The appellate court found that the complaint concerned more than a dispute over the actual cash value of the insured’s vehicle and raised issues that did not fall within the scope of the auto policy’s appraisal clause and could not have been resolved through the appraisal process. The court accordingly concluded that the insurer’s motion to compel an appraisal and dismiss or stay the proceedings was properly denied. See also Hanke v. American Int’l South Ins. Co., 782 N.E.2d 328 (Ill. App. 5th Dist.).
Learning Point:
The appraisal process provided for in the policy was designed to resolve disputes over the amount of the loss. Where the dispute arguably presents more than a disagreement between the parties concerning the amount of loss, the court may hold the dispute is not solely covered by the appraisal clause and deny an insurer’s motion to compel an appraisal.
Appraisal Not Binding Unless Policy Expressly So States
The Illinois Appellate Court, Third District, addressed whether an appraisal award was binding on the parties in Stratford West Homeowner’s Ass’n v. Country Mut. Ins. Co., 2003 Ill. App. LEXIS 438 (3d Dist. Apr. 4, 2003). Stratford filed a claim with Country Mutual for damages sustained to Stratford’s condominium buildings during a hail storm. The parties agreed to participate in an appraisal to determine the amount of loss. Stratford disagreed with the appraisal and brought suit against Country Mutual, which filed affirmative defenses claiming that Stratford was bound by the appraiser’s evaluation. Stratford moved to strike the affirmative defenses and the trial court granted the motion. The trial court certified the question for appeal.
The policy stated: “The appraisers will set the amount of the loss. If the appraisers submit a written report of an agreement to us, the amount agreed on will be the amount of the loss. If the appraisers fail to agree within a reasonable time, they will submit their 4differences to the umpire. A written agreement signed by any two (2) of these three (3) will set the amount of loss.”
The appellate court held the appraisal does not operate as a final and binding resolution of the parties’ dispute over the amount of the loss and does not foreclose either party from maintaining an action in a court of law. The insured did not give up his right to file suit and the trial court properly struck Country Mutual’s defenses.

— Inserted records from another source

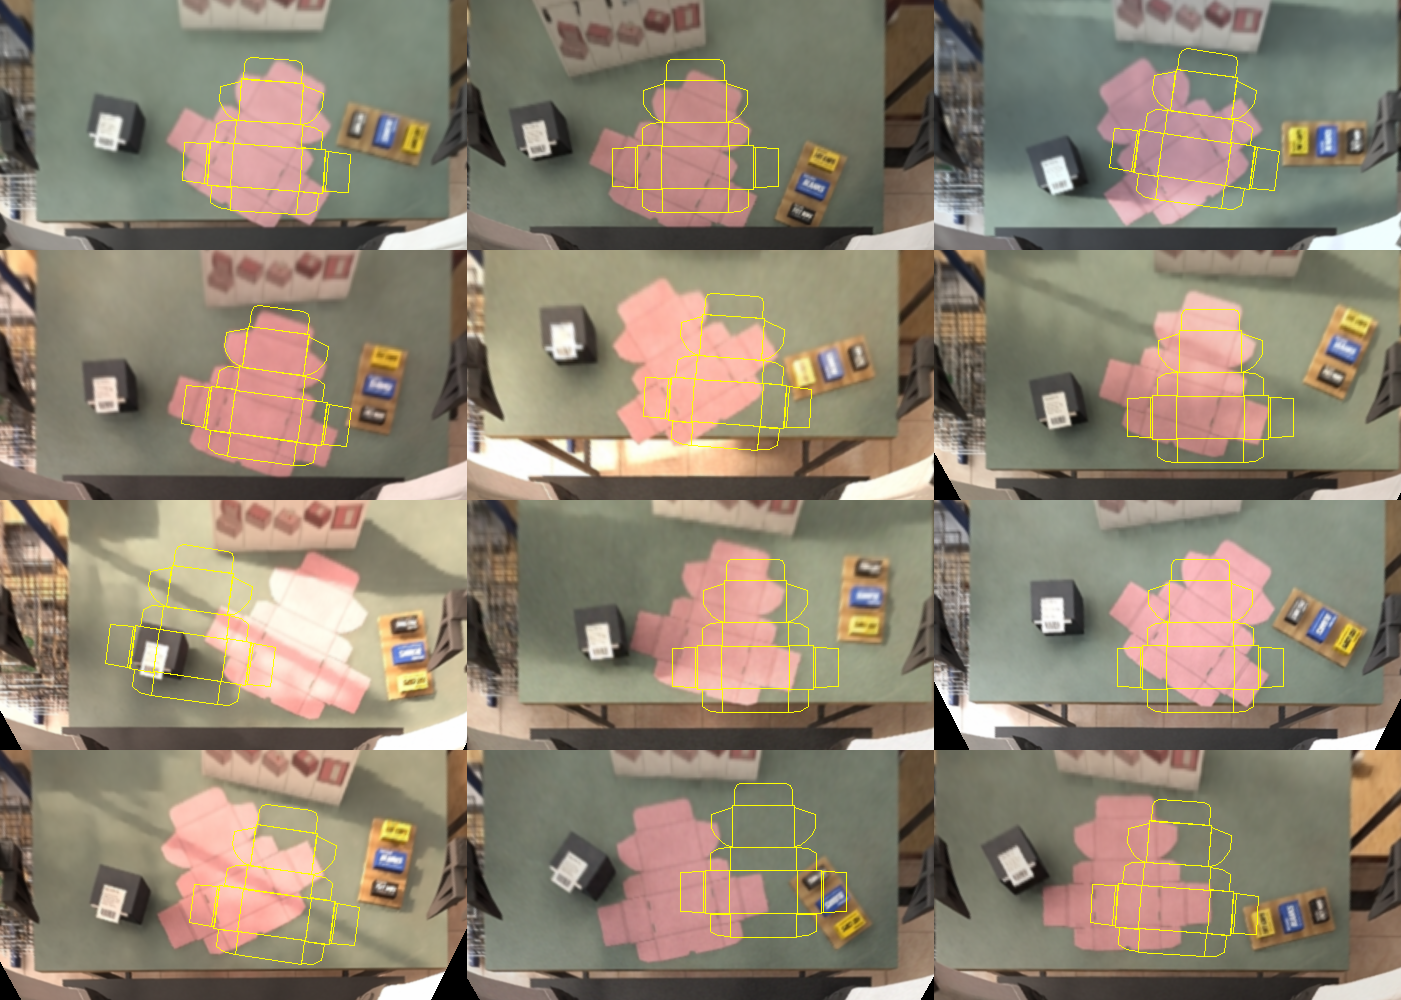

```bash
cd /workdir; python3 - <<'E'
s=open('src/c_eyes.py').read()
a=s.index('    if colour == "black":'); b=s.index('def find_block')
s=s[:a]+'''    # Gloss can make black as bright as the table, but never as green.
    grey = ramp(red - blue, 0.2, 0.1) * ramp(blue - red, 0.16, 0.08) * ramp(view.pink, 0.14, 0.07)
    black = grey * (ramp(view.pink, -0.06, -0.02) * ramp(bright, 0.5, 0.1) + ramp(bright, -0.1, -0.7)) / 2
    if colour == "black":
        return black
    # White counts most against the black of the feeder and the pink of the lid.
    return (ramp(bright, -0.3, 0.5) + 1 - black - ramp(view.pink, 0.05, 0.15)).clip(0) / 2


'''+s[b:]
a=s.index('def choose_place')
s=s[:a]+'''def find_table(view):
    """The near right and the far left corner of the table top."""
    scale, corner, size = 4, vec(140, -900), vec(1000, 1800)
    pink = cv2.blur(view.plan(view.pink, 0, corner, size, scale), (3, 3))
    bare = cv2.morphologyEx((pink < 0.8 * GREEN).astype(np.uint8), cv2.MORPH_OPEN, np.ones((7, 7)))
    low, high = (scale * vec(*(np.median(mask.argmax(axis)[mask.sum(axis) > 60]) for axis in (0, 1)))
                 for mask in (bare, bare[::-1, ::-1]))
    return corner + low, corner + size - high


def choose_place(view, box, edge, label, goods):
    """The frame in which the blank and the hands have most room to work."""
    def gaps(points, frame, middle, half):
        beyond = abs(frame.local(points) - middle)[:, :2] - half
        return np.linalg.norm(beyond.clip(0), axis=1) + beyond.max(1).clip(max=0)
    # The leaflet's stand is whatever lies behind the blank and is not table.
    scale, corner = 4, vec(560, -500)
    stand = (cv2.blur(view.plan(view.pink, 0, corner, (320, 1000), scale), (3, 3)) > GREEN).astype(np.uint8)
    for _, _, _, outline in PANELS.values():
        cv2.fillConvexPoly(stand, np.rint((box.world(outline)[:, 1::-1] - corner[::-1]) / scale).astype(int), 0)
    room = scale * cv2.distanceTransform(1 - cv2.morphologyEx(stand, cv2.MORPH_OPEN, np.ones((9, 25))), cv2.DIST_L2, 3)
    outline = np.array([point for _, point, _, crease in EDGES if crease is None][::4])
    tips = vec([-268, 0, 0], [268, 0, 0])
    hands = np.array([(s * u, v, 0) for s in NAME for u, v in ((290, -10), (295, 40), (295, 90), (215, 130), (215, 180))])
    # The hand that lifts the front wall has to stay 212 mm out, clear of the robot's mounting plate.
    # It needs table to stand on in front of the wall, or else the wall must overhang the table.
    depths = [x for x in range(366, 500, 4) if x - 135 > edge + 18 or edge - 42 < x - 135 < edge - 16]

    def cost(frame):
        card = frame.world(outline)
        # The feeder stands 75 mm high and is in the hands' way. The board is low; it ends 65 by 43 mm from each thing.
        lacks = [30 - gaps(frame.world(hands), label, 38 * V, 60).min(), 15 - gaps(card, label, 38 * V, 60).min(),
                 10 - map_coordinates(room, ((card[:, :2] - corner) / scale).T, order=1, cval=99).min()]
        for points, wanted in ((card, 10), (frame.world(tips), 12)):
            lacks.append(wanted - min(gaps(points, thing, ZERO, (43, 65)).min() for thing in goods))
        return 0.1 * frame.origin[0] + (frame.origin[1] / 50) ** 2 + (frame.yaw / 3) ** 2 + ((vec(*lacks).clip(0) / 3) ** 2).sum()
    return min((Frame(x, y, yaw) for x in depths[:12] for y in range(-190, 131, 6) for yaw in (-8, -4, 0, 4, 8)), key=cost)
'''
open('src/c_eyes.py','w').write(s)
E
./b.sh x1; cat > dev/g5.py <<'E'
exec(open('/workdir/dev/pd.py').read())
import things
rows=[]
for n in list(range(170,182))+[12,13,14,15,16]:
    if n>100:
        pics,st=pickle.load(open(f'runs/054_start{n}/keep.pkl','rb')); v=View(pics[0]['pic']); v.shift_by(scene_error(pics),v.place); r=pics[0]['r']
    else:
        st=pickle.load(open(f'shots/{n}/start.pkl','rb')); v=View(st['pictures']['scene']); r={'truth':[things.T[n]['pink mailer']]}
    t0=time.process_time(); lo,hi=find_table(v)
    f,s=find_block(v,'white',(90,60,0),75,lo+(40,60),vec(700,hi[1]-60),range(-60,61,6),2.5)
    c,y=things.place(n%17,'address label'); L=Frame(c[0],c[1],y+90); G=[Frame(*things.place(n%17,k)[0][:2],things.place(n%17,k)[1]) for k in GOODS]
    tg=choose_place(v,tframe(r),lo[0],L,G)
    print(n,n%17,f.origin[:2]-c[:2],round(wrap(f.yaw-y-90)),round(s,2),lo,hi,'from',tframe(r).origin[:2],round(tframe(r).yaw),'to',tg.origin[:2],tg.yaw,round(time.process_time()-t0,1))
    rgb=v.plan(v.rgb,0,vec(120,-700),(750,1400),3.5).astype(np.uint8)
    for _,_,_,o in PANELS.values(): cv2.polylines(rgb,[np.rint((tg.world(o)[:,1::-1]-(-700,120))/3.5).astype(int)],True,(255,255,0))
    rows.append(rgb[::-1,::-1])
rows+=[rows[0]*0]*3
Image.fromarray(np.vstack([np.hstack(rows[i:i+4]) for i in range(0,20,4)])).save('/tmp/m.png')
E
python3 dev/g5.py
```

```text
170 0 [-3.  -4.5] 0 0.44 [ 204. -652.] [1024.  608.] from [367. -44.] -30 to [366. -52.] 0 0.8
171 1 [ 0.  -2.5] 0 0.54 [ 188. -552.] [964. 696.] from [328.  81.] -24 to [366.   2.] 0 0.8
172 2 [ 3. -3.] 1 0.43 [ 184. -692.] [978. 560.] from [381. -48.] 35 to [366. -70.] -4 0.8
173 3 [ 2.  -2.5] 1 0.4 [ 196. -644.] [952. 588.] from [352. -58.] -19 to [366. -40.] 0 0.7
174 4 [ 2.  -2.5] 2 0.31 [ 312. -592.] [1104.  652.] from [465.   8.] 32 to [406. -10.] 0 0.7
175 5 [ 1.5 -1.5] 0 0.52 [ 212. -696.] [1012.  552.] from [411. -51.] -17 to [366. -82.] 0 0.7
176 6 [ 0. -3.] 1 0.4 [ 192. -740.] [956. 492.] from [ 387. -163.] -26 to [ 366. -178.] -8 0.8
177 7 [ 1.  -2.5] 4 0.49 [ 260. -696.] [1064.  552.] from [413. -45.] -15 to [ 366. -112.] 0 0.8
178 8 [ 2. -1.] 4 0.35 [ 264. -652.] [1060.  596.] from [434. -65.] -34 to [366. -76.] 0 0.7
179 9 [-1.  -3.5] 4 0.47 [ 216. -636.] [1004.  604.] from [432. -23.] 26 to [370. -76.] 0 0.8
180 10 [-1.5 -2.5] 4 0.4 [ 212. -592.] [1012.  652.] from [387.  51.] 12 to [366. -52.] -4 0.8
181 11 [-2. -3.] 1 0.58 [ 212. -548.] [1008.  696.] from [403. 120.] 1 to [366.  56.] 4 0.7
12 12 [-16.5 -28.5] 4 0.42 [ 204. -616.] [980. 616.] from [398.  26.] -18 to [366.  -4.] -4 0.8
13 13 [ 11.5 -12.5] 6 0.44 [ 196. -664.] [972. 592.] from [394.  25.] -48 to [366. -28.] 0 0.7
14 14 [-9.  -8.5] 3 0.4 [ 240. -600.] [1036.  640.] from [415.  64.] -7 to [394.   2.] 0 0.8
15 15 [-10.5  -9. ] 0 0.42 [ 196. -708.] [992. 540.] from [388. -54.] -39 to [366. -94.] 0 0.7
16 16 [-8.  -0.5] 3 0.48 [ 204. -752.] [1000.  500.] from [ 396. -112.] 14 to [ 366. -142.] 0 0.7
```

The court reasoned that the policy language regarding appraisal is essentially an arbitration clause. Under the Uniform Arbitration Act, a written agreement to submit an issue to arbitration is valid and enforceable and irrevocable. However, non-binding arbitration exists in Illinois as a means of resolving disputes, and neither the Act nor Illinois case law mandates that all arbitration must be binding. Any waiver of the right to file suit must be clear and unambiguous. Without language requiring binding arbitration, a policy will be construed as an agreement to submit to non-binding arbitration.
Learning Point:
If it is the underwriter’s intention that an appraisal governed by Illinois law be final and binding, the policy should explicitly so provide.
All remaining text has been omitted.